Commissioner Kaikkonen
Okay. And my last question is about the knowledge gap. Where would you suggest that the knowledge gap start to be corrected? Would it be in the Bachelor of Science, the Bachelor of Science in Nursing? Would it be at the public health agency level? Would it be at the employer level? Who should be filling the gaps, the knowledge gaps, so that what is being mandated by the health authorities actually works into practice on the day-to-day level, from your operational side.
Sheena Clarke
There’s no mandatory reporting and there’s no mandatory education on it. And most people don’t realize that when the body is trying to shed toxins what that will look like. And they don’t have vaccine ingredients, they don’t study how it could affect the body. So right now, I believe it needs to be in the education system. Because we learn about blood transfusion reactions, we learn about pharmaceutical reactions, but we don’t learn about vaccines. At least when I went, and I have asked girls that are just coming out, they’re taught how to give the shots; they’re not taught what happens afterwards.
So I believe it needs to happen in the education system, but it also needs to happen at public health, because public health was being controlled somehow too, being told what to do. And I actually had public health nurses disclosing to me that they were being told to keep the injury numbers down, but they had had hundreds of women calling and complaining about menstrual issues and stuff.

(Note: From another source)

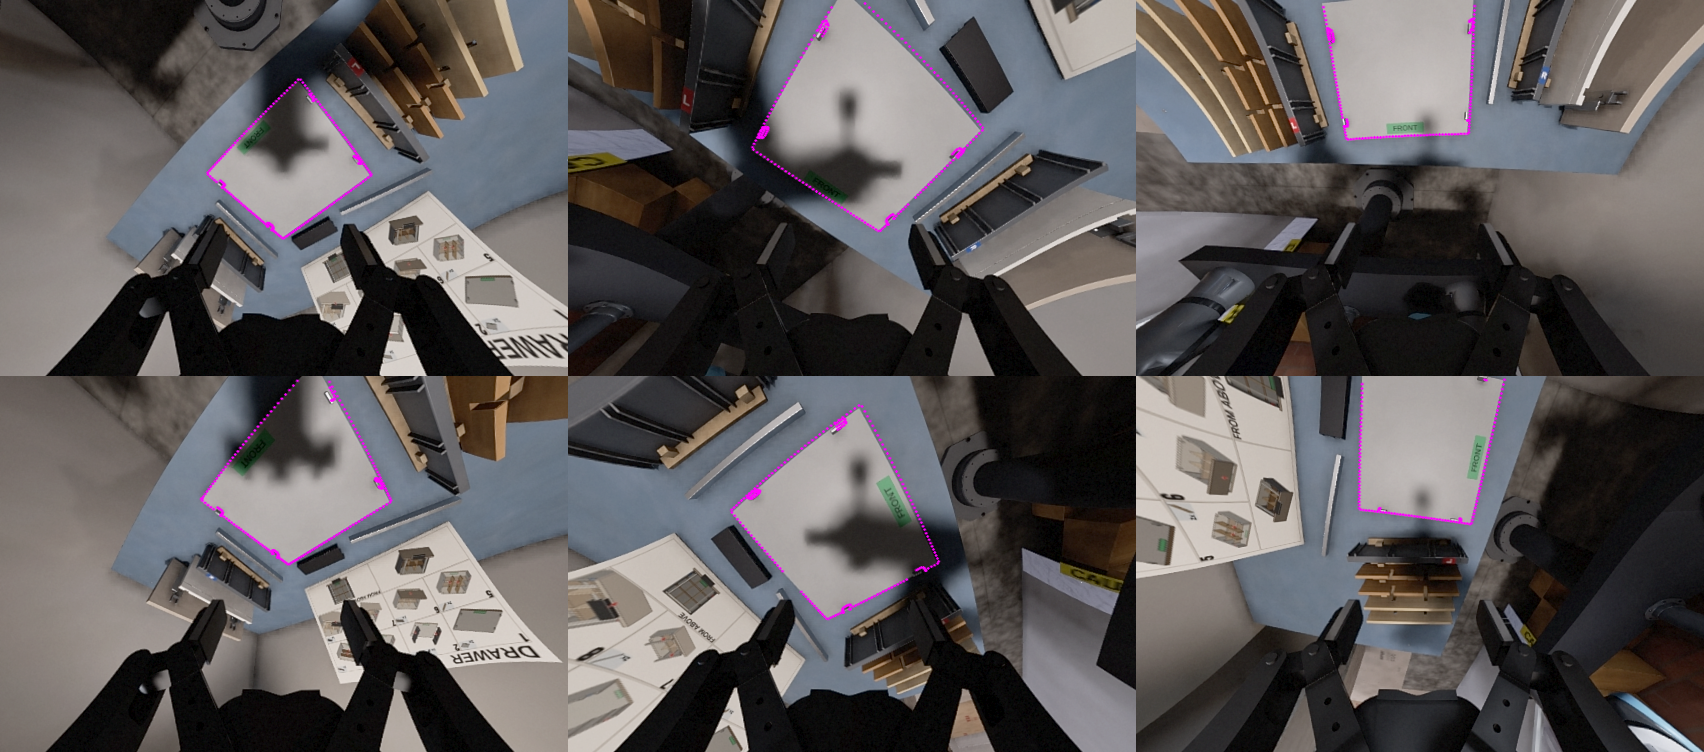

So every time there’s a vaccine roll out, no matter what it is—flu shots or COVID shots—there needs to be some form of mandatory education, and that is not currently it. We get a little, like 1 hour that we can do to look into it at a self-directed pace. So it really needs to be directed at all levels. It’s never been a training that we have. We’re self-directed professions. And that’s what I was told by my higher ups, like my association. They said, “You’re a self-directed profession. If you’re not reporting and you recognize them, well, then that could fall back on you one day.” But we were being stopped by public health, whoever was controlling them.
Commissioner Kaikkonen
Thank you very much.
Kassy Baker
On behalf of the National Citizens Inquiry, we’d like to thank you so much for your testimony here today. Thank you.
Sheena Clarke
Thank you. God bless.
Kassy Baker
Same to you.
Credentials
Sheena Clarke is a highly experienced registered nurse who has served the healthcare community in New Brunswick for two decades. Her diverse background includes working in multiple hospital departments as a float nurse, showcasing her versatility and comprehensive understanding of patient care. Clarke’s dedication to her profession led her to transition to long-term care facilities, where she continued to provide compassionate care to elderly residents. Her commitment to ongoing education and research demonstrates her passion for delivering the best possible care to her patients.
Summary
Sheena Clarke testifies about her experiences as a registered nurse during the COVID-19 pandemic and subsequent vaccination rollout in a long-term care facility. She describes the initial fear and confusion among residents and staff, as well as the challenges posed by PPE shortages. Clarke details her observations of various adverse effects following the administration of COVID-19 vaccines, including respiratory issues, cardiac problems, blood clots, and sudden deaths. She expresses her attempts to report these concerns to management, public health authorities, and her union, often facing dismissal or gaslighting. Clarke discusses the strain on her working relationships and her eventual termination while on approved sick leave. She highlights the knowledge gap in recognizing and reporting vaccine injuries among healthcare professionals and emphasizes the need for better education and reporting systems. Clarke shares the personal and professional impact of her experiences, including financial hardship, health issues, and social isolation.